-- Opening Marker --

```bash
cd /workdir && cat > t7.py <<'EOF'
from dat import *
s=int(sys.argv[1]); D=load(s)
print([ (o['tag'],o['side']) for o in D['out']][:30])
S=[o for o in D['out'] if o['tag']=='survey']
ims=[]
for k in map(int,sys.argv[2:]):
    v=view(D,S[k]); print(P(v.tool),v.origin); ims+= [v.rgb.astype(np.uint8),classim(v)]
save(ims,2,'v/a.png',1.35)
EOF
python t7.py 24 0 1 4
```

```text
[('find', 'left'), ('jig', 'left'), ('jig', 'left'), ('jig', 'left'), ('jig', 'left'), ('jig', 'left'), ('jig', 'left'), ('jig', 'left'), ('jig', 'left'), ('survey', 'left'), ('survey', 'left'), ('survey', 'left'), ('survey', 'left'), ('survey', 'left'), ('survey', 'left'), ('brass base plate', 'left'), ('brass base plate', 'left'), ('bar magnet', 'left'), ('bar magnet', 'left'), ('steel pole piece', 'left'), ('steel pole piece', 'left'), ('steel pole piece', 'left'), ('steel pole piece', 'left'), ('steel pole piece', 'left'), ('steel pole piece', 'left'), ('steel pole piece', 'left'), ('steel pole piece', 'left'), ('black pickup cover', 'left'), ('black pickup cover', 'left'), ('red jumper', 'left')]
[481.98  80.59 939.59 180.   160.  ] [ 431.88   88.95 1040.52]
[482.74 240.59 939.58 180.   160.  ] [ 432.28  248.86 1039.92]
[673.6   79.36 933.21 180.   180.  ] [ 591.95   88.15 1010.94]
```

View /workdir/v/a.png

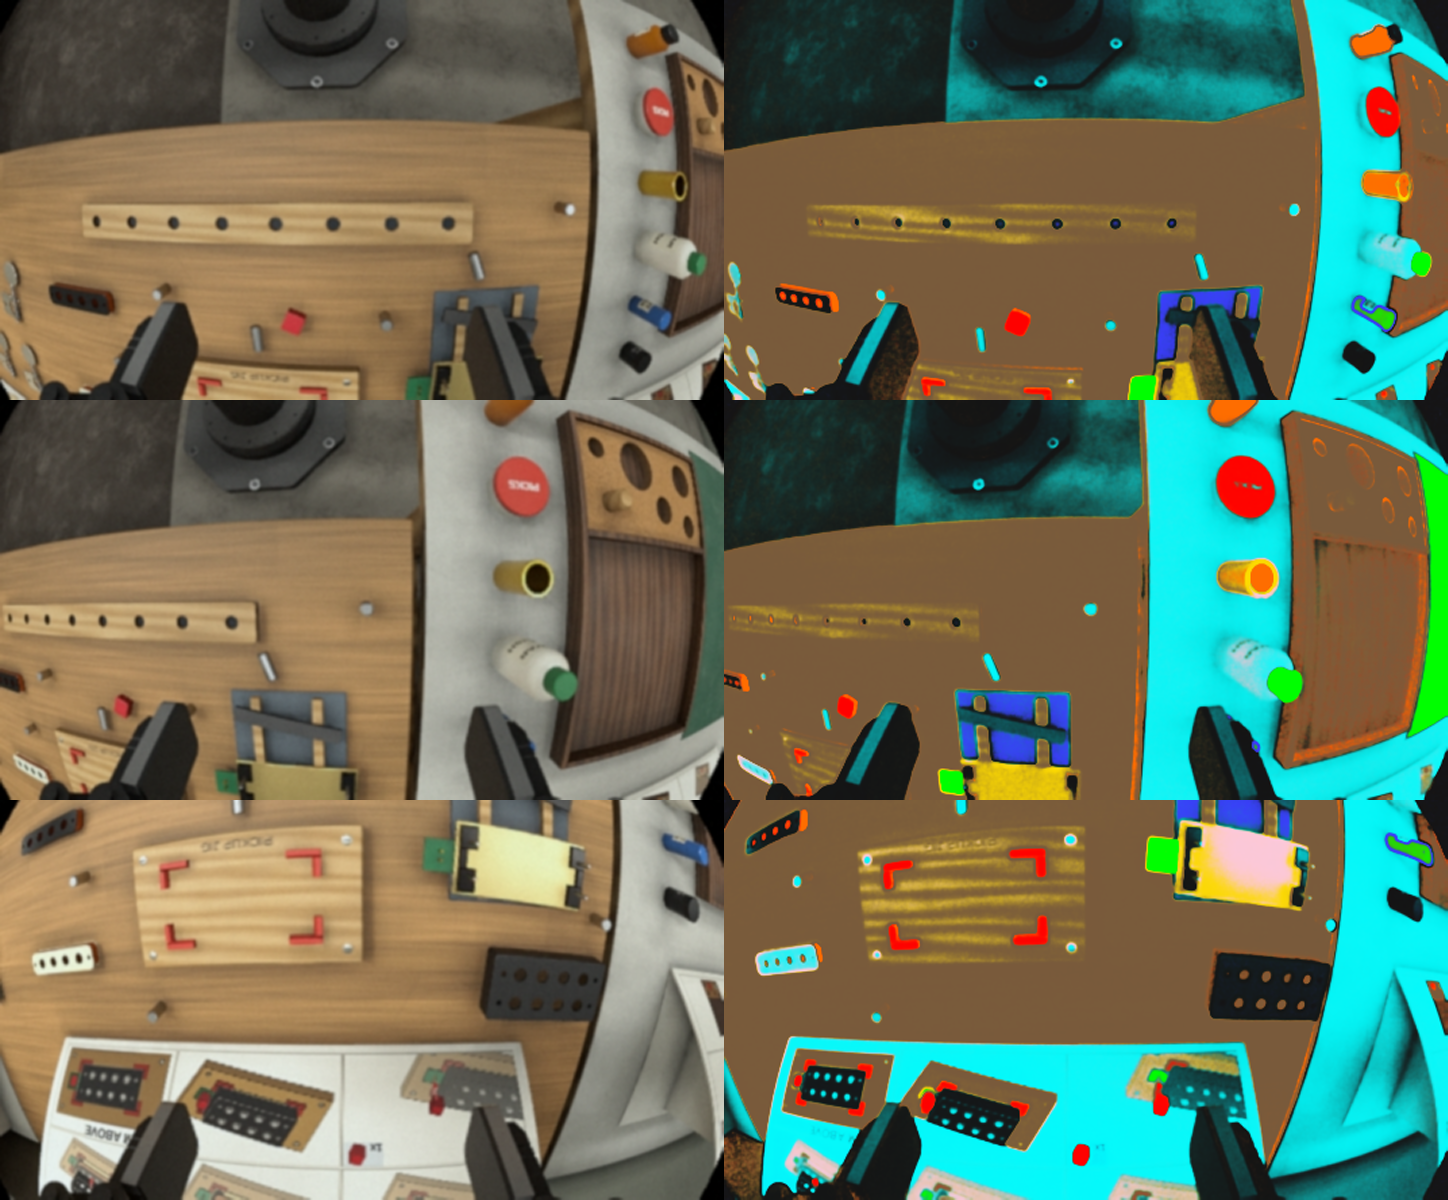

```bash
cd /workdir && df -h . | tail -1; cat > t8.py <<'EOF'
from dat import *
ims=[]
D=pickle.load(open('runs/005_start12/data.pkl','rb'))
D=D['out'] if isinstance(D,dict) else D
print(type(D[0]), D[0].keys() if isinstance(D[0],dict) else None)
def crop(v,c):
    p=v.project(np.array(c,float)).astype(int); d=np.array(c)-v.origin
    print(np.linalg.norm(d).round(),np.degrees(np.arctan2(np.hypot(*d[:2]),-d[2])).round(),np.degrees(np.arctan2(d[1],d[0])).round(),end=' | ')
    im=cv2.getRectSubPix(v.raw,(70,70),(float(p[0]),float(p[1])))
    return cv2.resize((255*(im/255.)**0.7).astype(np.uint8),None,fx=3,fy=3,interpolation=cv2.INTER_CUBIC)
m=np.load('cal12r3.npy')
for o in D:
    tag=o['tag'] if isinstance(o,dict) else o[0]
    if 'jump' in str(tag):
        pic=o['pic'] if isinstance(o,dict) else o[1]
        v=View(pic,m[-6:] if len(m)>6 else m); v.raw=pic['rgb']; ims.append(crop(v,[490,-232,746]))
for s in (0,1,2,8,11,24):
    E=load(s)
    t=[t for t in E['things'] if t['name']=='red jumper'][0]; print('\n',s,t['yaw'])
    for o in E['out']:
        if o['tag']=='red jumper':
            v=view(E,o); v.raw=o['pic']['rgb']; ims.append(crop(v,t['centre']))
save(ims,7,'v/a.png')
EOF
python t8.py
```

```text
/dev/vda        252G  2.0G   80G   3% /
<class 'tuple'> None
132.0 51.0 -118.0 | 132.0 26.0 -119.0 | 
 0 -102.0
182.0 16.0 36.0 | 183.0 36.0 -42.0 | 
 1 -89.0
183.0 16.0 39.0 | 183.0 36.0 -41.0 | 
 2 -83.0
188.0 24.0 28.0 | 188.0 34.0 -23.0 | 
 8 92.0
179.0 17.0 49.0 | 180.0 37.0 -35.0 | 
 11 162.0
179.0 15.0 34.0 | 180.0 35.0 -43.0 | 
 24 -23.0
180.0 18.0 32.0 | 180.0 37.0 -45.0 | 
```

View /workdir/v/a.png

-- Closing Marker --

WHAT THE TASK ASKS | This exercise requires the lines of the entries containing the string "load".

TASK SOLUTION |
s=int(sys.argv[1]); D=load(s)
D=pickle.load(open('runs/005_start12/data.pkl','rb'))
m=np.load('cal12r3.npy')
    E=load(s)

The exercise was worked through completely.